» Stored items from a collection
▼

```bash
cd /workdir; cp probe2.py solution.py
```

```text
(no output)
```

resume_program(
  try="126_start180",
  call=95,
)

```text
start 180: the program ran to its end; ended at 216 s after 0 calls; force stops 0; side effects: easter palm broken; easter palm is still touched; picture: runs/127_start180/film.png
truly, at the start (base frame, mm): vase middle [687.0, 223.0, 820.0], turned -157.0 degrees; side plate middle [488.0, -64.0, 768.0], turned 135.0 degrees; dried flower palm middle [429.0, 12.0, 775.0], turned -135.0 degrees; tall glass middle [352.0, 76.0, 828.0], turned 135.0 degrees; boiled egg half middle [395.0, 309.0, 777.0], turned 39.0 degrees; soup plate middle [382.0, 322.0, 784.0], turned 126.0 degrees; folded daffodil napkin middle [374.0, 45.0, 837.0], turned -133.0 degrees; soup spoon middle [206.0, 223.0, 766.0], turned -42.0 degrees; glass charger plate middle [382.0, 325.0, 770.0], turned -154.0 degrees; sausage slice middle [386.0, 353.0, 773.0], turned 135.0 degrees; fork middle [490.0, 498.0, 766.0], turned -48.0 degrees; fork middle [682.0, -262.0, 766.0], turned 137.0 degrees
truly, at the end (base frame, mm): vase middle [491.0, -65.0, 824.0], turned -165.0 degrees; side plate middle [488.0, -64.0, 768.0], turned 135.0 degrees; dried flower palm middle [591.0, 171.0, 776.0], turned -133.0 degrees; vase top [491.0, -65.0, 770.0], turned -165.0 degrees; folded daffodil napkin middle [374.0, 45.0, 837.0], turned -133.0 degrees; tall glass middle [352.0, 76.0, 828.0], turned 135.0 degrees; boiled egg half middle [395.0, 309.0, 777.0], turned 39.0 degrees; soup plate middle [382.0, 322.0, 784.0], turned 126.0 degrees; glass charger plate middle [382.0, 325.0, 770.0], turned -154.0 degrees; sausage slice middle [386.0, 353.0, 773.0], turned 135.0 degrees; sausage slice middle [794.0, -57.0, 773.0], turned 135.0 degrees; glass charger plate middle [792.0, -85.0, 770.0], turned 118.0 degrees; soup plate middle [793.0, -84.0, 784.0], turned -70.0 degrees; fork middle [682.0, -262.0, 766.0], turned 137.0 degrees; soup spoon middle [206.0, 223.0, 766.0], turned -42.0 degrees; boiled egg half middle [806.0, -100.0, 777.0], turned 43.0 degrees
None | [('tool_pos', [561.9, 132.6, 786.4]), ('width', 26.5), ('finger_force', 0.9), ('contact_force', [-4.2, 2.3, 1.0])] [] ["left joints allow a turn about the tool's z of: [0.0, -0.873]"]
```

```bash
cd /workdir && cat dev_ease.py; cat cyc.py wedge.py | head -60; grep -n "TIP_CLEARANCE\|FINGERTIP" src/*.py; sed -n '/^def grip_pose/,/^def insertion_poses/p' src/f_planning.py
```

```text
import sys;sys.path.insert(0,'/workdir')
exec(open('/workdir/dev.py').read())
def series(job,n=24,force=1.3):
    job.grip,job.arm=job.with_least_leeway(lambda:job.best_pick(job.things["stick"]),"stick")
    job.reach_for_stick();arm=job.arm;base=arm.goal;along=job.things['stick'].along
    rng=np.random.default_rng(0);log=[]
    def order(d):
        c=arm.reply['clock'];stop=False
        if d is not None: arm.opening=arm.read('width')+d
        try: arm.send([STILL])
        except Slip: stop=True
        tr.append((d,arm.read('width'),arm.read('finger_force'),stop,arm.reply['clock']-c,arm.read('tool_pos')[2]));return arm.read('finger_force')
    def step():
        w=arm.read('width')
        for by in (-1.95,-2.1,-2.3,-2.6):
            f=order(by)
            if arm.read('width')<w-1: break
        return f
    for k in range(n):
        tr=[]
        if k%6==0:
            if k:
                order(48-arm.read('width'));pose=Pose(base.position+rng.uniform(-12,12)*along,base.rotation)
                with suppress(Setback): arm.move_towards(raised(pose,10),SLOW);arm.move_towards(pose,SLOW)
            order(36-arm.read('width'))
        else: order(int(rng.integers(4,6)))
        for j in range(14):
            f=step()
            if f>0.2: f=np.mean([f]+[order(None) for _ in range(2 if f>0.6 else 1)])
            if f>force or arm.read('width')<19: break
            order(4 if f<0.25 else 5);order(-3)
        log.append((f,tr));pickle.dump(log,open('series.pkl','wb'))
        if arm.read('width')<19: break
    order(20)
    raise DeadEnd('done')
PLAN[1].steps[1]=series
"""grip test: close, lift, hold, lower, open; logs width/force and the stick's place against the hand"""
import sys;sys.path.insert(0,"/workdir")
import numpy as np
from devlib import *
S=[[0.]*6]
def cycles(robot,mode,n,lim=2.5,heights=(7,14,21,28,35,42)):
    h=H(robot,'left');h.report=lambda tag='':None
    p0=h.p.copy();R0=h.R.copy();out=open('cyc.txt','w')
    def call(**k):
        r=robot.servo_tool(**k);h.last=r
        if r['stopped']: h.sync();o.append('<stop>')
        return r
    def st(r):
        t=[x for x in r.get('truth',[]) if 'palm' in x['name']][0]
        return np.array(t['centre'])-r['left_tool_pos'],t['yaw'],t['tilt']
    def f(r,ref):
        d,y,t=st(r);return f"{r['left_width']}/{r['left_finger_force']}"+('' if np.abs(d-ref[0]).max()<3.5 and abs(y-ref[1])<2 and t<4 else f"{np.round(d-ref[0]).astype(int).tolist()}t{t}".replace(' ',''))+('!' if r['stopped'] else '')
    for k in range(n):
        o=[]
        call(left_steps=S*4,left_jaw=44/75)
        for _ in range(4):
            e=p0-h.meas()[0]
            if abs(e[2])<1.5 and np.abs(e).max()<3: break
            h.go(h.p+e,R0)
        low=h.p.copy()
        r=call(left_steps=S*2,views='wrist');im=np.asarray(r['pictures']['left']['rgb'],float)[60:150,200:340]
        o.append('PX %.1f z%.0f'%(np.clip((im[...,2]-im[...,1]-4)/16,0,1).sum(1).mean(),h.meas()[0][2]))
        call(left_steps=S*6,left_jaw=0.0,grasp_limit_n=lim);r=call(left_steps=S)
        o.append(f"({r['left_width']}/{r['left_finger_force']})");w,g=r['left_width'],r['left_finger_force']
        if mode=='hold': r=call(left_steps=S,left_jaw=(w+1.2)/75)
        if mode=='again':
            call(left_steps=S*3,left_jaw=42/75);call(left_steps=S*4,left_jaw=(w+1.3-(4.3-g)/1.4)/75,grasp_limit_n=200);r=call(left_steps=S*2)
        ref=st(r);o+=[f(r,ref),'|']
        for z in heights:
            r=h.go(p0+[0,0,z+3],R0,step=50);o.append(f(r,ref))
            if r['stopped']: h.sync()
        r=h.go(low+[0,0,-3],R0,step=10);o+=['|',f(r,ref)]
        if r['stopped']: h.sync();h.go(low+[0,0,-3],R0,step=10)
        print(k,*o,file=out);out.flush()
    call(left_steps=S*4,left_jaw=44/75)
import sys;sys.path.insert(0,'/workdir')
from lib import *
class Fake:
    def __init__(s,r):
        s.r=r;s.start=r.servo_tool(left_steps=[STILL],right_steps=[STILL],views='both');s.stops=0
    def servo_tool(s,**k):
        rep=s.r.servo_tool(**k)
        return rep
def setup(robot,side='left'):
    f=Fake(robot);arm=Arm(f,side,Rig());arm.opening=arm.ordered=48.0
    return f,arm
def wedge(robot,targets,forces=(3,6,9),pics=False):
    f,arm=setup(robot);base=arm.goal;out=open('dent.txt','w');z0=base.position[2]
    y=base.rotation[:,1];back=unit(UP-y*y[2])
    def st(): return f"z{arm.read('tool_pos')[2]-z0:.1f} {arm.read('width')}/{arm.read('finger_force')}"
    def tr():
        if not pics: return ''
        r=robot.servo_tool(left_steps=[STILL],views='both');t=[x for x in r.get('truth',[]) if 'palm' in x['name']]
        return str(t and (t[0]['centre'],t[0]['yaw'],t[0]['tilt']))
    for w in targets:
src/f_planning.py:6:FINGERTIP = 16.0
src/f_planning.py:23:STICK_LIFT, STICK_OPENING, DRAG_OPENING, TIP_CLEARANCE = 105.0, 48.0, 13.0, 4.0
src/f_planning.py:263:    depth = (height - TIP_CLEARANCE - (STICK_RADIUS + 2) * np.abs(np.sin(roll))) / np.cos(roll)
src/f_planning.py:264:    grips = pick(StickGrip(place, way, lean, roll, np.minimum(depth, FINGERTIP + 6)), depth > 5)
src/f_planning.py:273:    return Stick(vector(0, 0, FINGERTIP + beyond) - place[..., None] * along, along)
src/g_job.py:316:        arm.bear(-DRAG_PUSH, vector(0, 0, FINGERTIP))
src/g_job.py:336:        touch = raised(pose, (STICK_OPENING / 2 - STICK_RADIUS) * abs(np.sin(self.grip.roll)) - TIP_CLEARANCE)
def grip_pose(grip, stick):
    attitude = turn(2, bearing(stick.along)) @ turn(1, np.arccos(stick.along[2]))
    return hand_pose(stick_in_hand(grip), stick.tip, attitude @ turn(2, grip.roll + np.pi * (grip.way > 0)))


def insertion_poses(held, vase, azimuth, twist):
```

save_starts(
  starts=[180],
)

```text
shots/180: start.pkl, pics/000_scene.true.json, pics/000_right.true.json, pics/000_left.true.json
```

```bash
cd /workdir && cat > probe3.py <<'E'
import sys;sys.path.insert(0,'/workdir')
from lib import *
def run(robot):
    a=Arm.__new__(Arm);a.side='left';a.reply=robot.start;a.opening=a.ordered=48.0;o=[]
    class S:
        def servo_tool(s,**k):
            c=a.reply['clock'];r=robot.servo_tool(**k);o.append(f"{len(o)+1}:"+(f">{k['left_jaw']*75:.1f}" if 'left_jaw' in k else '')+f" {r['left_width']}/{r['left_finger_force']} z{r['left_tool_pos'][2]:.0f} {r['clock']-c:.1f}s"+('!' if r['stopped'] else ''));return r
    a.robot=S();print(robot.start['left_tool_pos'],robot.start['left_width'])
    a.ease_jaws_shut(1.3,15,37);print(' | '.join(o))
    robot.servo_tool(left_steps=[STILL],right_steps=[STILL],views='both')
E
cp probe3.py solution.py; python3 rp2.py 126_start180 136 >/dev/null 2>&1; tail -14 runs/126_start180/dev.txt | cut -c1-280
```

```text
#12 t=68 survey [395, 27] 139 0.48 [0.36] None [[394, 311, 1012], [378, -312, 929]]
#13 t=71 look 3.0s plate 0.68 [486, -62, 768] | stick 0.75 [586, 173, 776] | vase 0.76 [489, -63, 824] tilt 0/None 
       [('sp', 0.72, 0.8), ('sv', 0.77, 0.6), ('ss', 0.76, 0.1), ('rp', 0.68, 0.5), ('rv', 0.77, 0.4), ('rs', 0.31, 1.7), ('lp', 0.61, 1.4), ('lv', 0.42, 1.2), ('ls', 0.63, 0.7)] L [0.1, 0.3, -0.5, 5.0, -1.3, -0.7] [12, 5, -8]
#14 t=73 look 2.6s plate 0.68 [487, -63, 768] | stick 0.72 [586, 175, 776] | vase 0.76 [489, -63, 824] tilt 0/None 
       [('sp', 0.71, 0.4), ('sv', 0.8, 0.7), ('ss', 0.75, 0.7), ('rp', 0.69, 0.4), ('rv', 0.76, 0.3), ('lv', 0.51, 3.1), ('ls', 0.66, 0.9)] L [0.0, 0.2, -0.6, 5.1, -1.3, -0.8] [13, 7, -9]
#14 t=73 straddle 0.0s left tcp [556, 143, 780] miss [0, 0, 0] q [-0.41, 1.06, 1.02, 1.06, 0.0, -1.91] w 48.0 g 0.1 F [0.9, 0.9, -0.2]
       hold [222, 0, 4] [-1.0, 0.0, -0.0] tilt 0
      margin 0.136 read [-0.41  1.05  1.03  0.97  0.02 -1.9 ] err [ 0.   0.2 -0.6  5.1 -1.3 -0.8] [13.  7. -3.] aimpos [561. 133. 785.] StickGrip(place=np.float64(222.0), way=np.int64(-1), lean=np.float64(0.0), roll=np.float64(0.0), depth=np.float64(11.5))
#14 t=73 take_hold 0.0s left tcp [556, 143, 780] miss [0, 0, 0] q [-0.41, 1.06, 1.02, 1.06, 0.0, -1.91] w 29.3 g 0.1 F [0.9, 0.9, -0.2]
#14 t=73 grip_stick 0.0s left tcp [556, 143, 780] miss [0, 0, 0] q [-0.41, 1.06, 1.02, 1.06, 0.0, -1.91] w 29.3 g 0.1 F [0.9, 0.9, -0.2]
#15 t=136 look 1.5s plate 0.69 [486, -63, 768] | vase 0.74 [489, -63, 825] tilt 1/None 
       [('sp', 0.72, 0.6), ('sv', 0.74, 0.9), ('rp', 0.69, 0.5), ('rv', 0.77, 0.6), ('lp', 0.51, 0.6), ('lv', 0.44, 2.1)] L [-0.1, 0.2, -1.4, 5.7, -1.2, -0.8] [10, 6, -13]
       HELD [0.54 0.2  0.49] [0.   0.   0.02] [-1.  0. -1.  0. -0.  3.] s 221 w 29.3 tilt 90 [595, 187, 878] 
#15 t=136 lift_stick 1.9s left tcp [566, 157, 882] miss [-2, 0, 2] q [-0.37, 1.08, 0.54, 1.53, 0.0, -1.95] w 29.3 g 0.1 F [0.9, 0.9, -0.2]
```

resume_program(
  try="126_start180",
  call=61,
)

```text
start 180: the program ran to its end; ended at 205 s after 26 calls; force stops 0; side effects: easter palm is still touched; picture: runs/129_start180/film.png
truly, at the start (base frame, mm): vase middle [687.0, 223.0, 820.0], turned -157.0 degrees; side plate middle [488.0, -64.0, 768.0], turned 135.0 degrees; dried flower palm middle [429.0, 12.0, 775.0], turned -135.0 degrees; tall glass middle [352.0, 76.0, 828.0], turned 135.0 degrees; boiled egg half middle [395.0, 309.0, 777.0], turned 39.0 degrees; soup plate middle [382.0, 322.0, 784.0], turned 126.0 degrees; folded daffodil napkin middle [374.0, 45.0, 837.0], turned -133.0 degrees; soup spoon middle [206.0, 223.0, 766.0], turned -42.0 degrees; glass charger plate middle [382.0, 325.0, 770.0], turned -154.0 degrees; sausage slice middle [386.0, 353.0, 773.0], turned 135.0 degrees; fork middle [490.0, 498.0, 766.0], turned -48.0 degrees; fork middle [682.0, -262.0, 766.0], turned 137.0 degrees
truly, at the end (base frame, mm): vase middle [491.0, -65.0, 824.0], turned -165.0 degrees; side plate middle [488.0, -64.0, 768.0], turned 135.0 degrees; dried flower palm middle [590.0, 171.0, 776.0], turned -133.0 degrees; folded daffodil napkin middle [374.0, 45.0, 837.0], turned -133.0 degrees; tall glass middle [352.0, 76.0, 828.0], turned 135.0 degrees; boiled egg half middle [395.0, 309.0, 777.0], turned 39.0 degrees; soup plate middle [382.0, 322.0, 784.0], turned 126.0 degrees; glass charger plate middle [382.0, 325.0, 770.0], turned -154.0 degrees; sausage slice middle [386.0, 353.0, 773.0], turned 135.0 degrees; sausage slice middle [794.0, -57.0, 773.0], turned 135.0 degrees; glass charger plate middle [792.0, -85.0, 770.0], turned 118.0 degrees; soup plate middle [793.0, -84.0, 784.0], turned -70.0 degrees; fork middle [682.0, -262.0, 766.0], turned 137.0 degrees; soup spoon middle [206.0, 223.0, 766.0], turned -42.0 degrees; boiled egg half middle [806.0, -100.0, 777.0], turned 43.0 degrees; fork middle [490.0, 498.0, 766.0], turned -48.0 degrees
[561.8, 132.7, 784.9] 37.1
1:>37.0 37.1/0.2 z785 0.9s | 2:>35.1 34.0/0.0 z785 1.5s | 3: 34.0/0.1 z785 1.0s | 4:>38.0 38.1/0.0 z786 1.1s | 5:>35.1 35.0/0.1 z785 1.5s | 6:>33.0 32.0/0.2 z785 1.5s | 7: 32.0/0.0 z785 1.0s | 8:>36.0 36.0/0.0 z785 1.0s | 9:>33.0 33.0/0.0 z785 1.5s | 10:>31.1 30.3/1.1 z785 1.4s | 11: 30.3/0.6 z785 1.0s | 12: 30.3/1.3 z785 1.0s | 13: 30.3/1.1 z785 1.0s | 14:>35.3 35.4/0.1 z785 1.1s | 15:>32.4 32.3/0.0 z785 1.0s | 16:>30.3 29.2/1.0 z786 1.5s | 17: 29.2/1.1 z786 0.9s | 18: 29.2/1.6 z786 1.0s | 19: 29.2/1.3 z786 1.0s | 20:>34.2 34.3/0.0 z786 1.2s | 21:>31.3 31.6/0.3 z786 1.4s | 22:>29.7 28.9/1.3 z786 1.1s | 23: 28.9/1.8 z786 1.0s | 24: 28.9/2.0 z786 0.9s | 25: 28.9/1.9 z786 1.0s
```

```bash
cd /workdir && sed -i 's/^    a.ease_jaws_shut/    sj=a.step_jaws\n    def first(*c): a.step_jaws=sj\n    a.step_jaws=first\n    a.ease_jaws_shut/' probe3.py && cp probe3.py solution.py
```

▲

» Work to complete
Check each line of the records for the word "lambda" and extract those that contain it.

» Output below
    job.grip,job.arm=job.with_least_leeway(lambda:job.best_pick(job.things["stick"]),"stick")
    h=H(robot,'left');h.report=lambda tag='':None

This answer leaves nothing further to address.